El interés de observarlos desde Tierra del Fuego, donde Janches trabaja desde hace 14 años con investigadores de la Universidad Nacional de La Plata (UNLP), radica en que en la latitud a la que se encuentran el extremo sur de la Argentina y la Península Antártica no hay continentes alrededor del planeta, sólo océanos. Se generan vientos superficiales muy fuertes que cobran velocidad y cuando se encuentran con esas masas continentales chocan contra las montañas y producen ondas que transmiten energías a las capas más altas de la atmósfera. “La zona del Pasaje de Drake es una de las más dinámicas del globo y allí se producen efectos que alteran la circulación global de la atmósfera en las capas más altas y pueden modificar la densidad de la ionósfera (donde suceden las ‘auroras’, esas cautivantes bandas de luz de diferentes colores que se observan cerca de los polos y son causadas por partículas de alta energía del Sol).

“La UNLP tiene desde hace mucho en Tierra del Fuego una estación llamada Estación Astronómica Río Grande donde originalmente había un astrolabio (antiguo instrumento astronómico que permite determinar la posición y altura de las estrellas sobre el cielo) para medir el eje de rotación de la Tierra –cuenta Janches–. Con el tiempo, eso se fue abandonando y empezaron otras líneas de trabajo. Con el ‘radar de meteoros’, podemos desarrollar dos líneas de trabajo completamente diferentes:  una astronómica y la otra atmosférica”.
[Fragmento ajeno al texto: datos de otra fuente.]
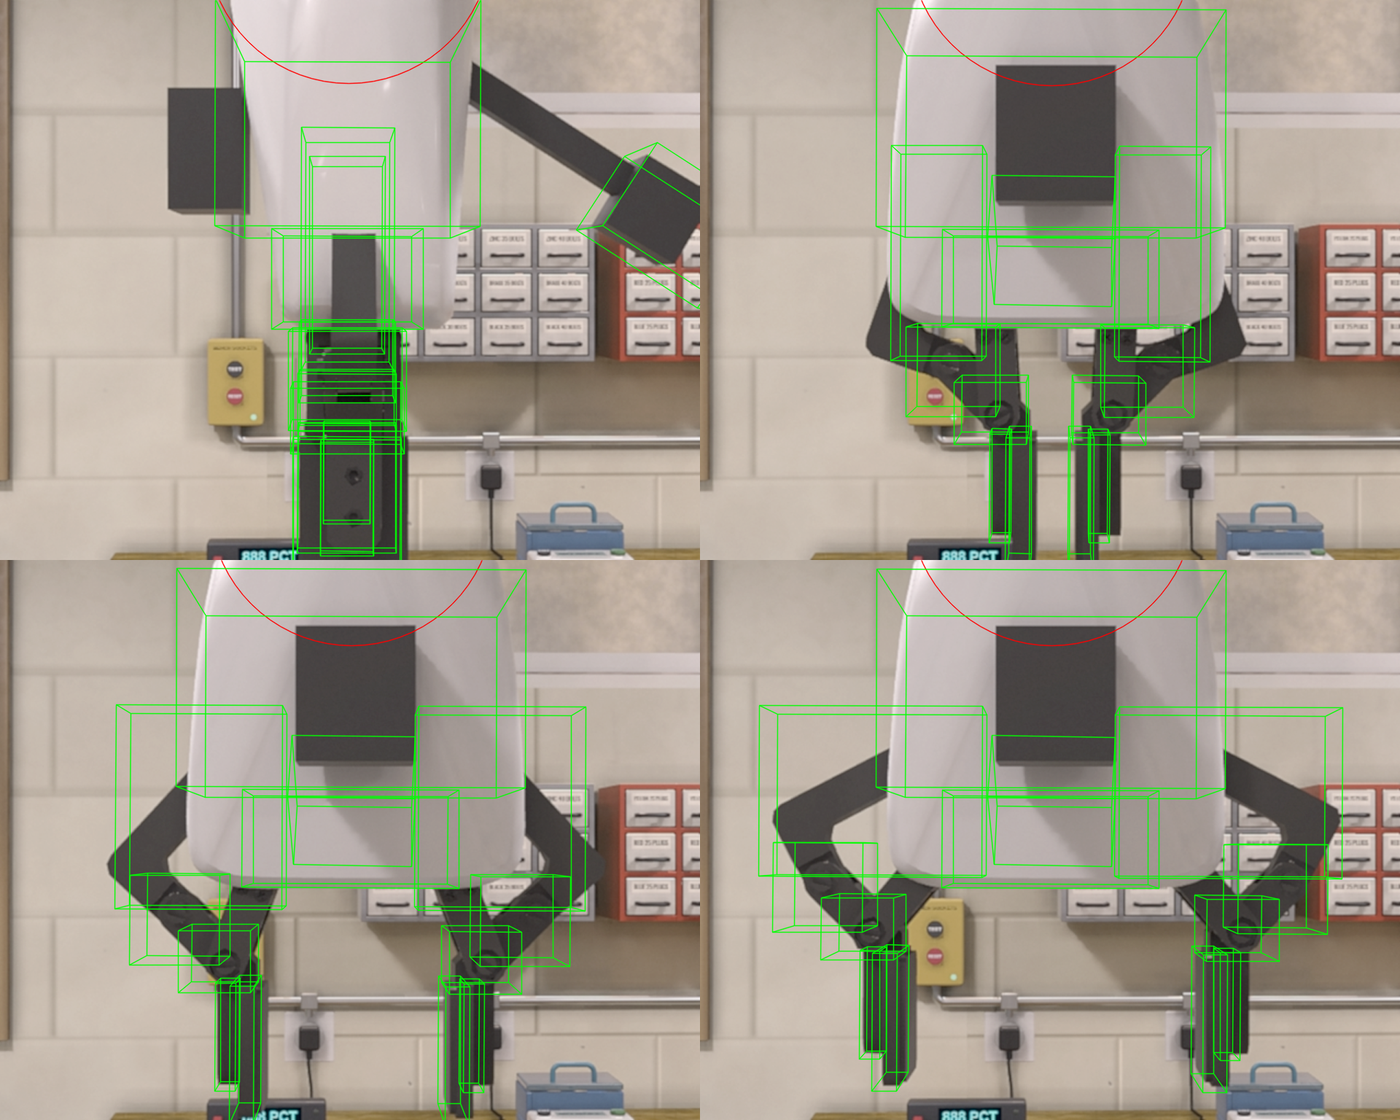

A la NASA le interesa estudiar estas partículas porque son tan energéticas que pueden producir daños a satélites, a la Estación Espacial y a los astronautas. Hasta la última joya astronómica que pusieron en órbita, el Telescopio James Webb, sufrió varios impactos en el espejo, aunque por suerte ninguno crítico. “Estas partículas pueden tener velocidades de entre 11 y 70 kilómetros por segundo –subraya el científico–. Once kilómetros por segundo es la ‘velocidad de escape’ de la Tierra; es decir, la mínima que puede tener una partícula que no está en órbita terrestre, y 70 km/s, la velocidad mínima de una órbita que esté ligada al sistema solar. Si supera eso ya es de carácter interestelar”.

A propósito de la misión DART, que no hace mucho impactó contra un asteroide para desviarlo apenas unos centímetros con la intención de ensayar una posible defensa para el caso de que un objeto de importantes proporciones tuviera rumbo de colisión contra la Tierra, Janches aclara que “sin querer meter miedo”, la posibilidad existe.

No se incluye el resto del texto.